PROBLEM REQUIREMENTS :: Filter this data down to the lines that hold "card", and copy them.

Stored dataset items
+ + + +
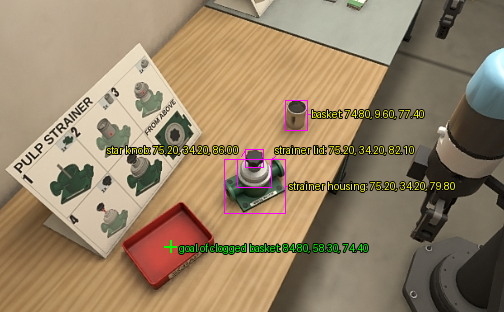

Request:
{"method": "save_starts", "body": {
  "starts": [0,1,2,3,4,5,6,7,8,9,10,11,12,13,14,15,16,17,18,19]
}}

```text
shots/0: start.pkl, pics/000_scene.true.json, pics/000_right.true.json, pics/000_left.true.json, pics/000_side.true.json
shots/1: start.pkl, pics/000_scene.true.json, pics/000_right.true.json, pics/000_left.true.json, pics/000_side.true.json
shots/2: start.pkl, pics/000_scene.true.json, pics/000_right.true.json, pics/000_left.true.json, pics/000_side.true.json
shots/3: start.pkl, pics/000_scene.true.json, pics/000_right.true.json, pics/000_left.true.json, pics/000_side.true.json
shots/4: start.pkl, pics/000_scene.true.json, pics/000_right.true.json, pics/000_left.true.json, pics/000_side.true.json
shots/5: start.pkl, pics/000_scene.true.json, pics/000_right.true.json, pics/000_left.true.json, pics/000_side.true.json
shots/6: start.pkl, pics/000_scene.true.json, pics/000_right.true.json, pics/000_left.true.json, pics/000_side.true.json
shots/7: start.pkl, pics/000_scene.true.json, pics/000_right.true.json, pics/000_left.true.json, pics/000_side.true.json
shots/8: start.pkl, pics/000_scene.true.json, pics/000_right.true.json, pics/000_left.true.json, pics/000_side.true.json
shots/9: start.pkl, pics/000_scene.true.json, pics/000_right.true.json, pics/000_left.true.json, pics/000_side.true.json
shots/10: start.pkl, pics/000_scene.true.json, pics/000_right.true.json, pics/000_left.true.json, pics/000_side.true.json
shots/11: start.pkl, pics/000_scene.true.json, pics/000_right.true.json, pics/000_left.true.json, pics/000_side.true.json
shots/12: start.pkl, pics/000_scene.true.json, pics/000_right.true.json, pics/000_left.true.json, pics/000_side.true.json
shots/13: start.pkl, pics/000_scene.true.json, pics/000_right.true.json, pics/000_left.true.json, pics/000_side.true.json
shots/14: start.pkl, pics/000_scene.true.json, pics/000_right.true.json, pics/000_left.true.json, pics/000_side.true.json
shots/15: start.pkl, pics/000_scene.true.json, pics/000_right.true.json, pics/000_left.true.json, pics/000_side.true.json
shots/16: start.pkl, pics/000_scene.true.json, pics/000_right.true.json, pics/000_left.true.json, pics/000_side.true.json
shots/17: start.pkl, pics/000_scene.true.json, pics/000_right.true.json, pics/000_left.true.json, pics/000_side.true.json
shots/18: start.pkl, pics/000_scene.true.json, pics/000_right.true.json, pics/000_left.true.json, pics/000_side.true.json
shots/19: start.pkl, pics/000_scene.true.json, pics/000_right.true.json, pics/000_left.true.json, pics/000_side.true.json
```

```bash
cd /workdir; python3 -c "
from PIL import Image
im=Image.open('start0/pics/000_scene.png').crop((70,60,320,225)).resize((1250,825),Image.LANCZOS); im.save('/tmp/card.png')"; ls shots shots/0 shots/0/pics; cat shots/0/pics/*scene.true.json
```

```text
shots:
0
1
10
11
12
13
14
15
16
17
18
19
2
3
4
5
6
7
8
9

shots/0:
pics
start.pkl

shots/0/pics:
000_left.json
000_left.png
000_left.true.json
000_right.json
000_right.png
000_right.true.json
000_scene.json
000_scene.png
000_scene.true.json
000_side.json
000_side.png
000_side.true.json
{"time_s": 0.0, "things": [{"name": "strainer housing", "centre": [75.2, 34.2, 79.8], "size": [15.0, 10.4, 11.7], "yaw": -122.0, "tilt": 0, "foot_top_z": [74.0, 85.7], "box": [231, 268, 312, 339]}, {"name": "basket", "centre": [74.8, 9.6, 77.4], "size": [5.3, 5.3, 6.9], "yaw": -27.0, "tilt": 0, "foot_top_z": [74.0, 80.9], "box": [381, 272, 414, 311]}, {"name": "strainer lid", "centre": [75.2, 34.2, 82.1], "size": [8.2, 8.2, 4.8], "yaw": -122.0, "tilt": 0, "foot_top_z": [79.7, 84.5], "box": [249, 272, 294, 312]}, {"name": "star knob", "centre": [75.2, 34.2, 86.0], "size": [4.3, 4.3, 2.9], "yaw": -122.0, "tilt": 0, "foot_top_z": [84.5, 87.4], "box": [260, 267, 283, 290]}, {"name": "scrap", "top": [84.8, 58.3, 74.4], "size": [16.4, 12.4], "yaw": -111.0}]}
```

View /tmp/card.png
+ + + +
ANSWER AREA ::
im=Image.open('start0/pics/000_scene.png').crop((70,60,320,225)).resize((1250,825),Image.LANCZOS); im.save('/tmp/card.png')"; ls shots shots/0 shots/0/pics; cat shots/0/pics/*scene.true.json
View /tmp/card.png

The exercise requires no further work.